Rätselhaftes Mikroplastik.
Text: Angelika Jacobs
Könnte der Rhein mehr Mikroplastik enthalten als bisher angenommen? Ein Projekt der Forschungsgruppe Mensch-Gesellschaft-Umwelt soll Aufschluss geben.
Kunststoffpartikel haben auch die letzten Winkel der Erde erreicht. Der Rhein bei Basel bildet keine Ausnahme: Seit Jahren untersuchen hier Forschende um Patricia Holm, Professorin für Ökologie, die Verunreinigung mit Mikroplastik. Womöglich hat aber eine der bisherigen Methoden, um Proben zu nehmen, bestimmte Partikel «übersehen».
Umweltwissenschaftler Sebastian Rieder vergleicht deshalb zwei Verfahren, Mikroplastik zu isolieren. Das Ziel wäre eine Methode, mit welcher ein längerfristiges Monitoring des Rheins möglich ist.
Bisher nutzten die Forschenden Zentrifugen, um Sediment und das darin enthaltene Mikroplastik aus dem Rheinwasser zu isolieren. Auch Rieder wendet diese Methode an. Zusätzlich lässt er zum Vergleich Flusswasser durch Siebe und einen Sedimentierungskasten fliessen. Die Fliessgeschwindigkeit wird dabei stark verlangsamt, sodass sich alle Schwebeteilchen absetzen.
Das so aufgefangene Sediment ebenso wie die Probe aus der Zentrifuge transportiert der Forscher sicher in Kisten verpackt ins Labor der Forschungsgruppe Mensch-Gesellschaft-Umwelt.
Zunächst trocknet Sebastian Rieder die Proben im Trockenschrank (linkes Bild). Um das Mikroplastik aus der Probe zu isolieren, führt Rieder eine Dichtetrennung durch (rechtes Bild): Er versetzt die Proben mit Natriumbromid und Wasser, wodurch sich organisches Material und Mikroplastik vom Sediment und anderen nicht-organischen Schwebeteilchen absondern.
Nach einer Standzeit von einem Tag hat sich das Material an der Oberfläche gesammelt (linkes Bild). Es wird dann mit zusätzlichem Natriumbromid und Wasser über den Rand der Flasche gespült, um es so zu isolieren (rechtes Bild). Danach entfernt Rieder das meiste organische Material mit der sogenannten Fenton-Reaktion, bei der es zu CO2 veratmet wird.

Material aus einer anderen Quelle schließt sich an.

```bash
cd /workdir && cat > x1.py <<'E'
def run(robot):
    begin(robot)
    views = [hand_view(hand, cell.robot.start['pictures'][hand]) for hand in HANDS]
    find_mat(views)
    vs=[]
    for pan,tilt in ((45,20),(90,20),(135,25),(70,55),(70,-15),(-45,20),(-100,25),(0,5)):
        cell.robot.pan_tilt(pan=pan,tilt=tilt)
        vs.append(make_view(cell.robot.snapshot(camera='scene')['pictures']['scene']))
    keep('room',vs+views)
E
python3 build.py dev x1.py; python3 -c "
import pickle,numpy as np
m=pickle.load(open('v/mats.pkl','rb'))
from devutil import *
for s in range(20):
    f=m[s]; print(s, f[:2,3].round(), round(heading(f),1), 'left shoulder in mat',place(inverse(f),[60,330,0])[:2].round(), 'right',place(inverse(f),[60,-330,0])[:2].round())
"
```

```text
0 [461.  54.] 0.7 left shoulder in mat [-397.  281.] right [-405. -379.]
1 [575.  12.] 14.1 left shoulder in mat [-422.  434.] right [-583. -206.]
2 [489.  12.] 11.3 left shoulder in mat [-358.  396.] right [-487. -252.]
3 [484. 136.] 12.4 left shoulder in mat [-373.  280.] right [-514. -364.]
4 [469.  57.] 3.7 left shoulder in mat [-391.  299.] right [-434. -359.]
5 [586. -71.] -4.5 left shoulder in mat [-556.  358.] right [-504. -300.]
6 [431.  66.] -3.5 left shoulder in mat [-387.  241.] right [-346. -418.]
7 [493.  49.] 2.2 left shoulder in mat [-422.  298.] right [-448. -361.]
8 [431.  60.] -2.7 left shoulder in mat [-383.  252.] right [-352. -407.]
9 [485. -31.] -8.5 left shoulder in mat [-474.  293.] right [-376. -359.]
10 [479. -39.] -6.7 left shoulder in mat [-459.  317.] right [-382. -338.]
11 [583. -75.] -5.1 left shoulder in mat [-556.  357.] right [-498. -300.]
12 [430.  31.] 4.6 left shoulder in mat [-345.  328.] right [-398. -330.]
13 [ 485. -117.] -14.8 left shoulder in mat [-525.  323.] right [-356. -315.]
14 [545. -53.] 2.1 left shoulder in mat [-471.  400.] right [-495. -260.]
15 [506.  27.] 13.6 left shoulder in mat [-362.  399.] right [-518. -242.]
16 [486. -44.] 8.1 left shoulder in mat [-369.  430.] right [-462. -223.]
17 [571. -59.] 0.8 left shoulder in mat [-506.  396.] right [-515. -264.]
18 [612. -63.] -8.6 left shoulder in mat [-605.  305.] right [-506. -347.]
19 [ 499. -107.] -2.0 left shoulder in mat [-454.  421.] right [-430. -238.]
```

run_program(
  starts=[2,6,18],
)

Auf Filterscheiben getrocknet, lagert Rieder die Proben bis zur Analyse in einem Schrank unter stabilen Bedingungen.
Die Filterscheiben platziert der Forscher unter einem Infrarotmikroskop (Fourier-Transformations-Infrarotspektrometer). Per Auge markiert er Partikel, die Mikroplastik sein könnten (linkes Bild). Das Mikroskop misst anschliessend die Spektren der markierten Bereiche auf dem Filter (rechtes Bild) im Infrarotstrahl. Diese Spektren werden mittels Software mit einer Datenbank verglichen und berechnet, ob es sich um Plastik handeln könnte und, falls Ja, um welchen Kunststoff.
Der Forscher prüft danach alle Spektren, die wahrscheinlich Mikroplastik sind, bei denen die Software aber keine perfekte Übereinstimmung zur Datenbank feststellen konnte. Nach erstem Augenschein könnte die Mikroplastik-Verschmutzung im Rhein bisher unterschätzt worden sein: Die Proben aus dem Sedimentierungskasten enthalten höchstwahrscheinlich auch grössere Mikroplastik-Partikel von über 500 Mikrometern, die in den Zentrifugenproben fehlen. Detaillierte Analysen werden folgen.
Sebastian Rieder ist wissenschaftlicher Mitarbeiter im Programm Mensch-Gesellschaft-Umwelt am Departement Umweltwissenschaften.
Patricia Holm ist Professorin für Ökologie an der Universität Basel. Zu ihren Forschungsschwerpunkten gehören Mikroplastik und invasive Arten.